İçişleri Bakanlığına konuyla ilgili ricada bulunduğunu anlatan Yılmaz, şöyle devam etti:
"İçişleri Bakanlığımıza rica ettim ve valiliklere talimat verilmesini istedim. Kamudan ilişiğinin kesilmesinin daha uygun olduğu düşünüyorlarsa bunu bize bildirsinler. Ya da 'bu kimselerin kamuda çalışmasında bir sakınca yoktur' diye bize bildirsinler ki hem açıkta olan öğretmene ücret ödüyoruz hem de açıktaki öğretmenin yerine ücretli öğretmen görevlendiriyoruz. Dolayısıyla biz bakanlık bünyesinde bir çalışma yaptık ve valiliklerimizin çalışmasının da neticelenmesini bekliyoruz. Sonuçta ister suçlu, ister suçsuz bunlar bizim vatandaşımız. Hakkını, hukukunu bizim korumamız gerekir diye düşünüyorum. Darbe döneminde bir tsunami vardı ve devletin buna tepki göstermesi normaldi. Şuan yargı yolu açıldı. Yargı ne talimat verirse gereğini yerine getiririz. Hukuk devleti olmanın gereği de budur."

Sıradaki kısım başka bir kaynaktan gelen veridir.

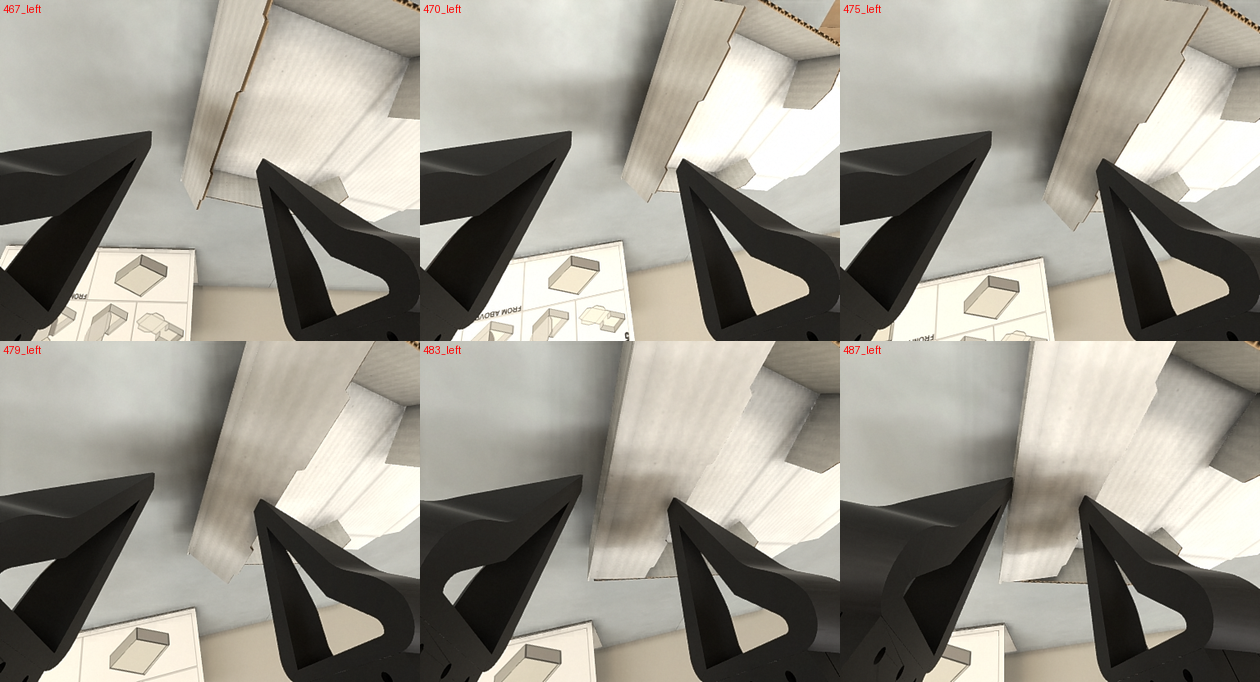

Yılmaz, üniversite öğrencilerine yönelik bir affın söz konusu olmadığını da vurguladı.
- Şeker Fabrikalarının Özelleştirilmesi
Şeker Fabrikalarının özelleştirilmesi konusuna ilişkin de İsmet Yılmaz, devlet yatırımlarının özelleştirilmesine yönelik ertelemelerin, istihdam oluşturması, nüfusu bulunduğu bölgelerde korumasından kaynaklandığını belirtti.
Devletin bir işi yaparken diğer sosyal projeleri de dikkate aldığını vurgulayan Yılmaz, "Özelleştirmeyle alakalı ilgili bakanlıklarımız istihdam ve nüfusun korunması gibi kriterleri dikkate alacaktır." diye konuştu.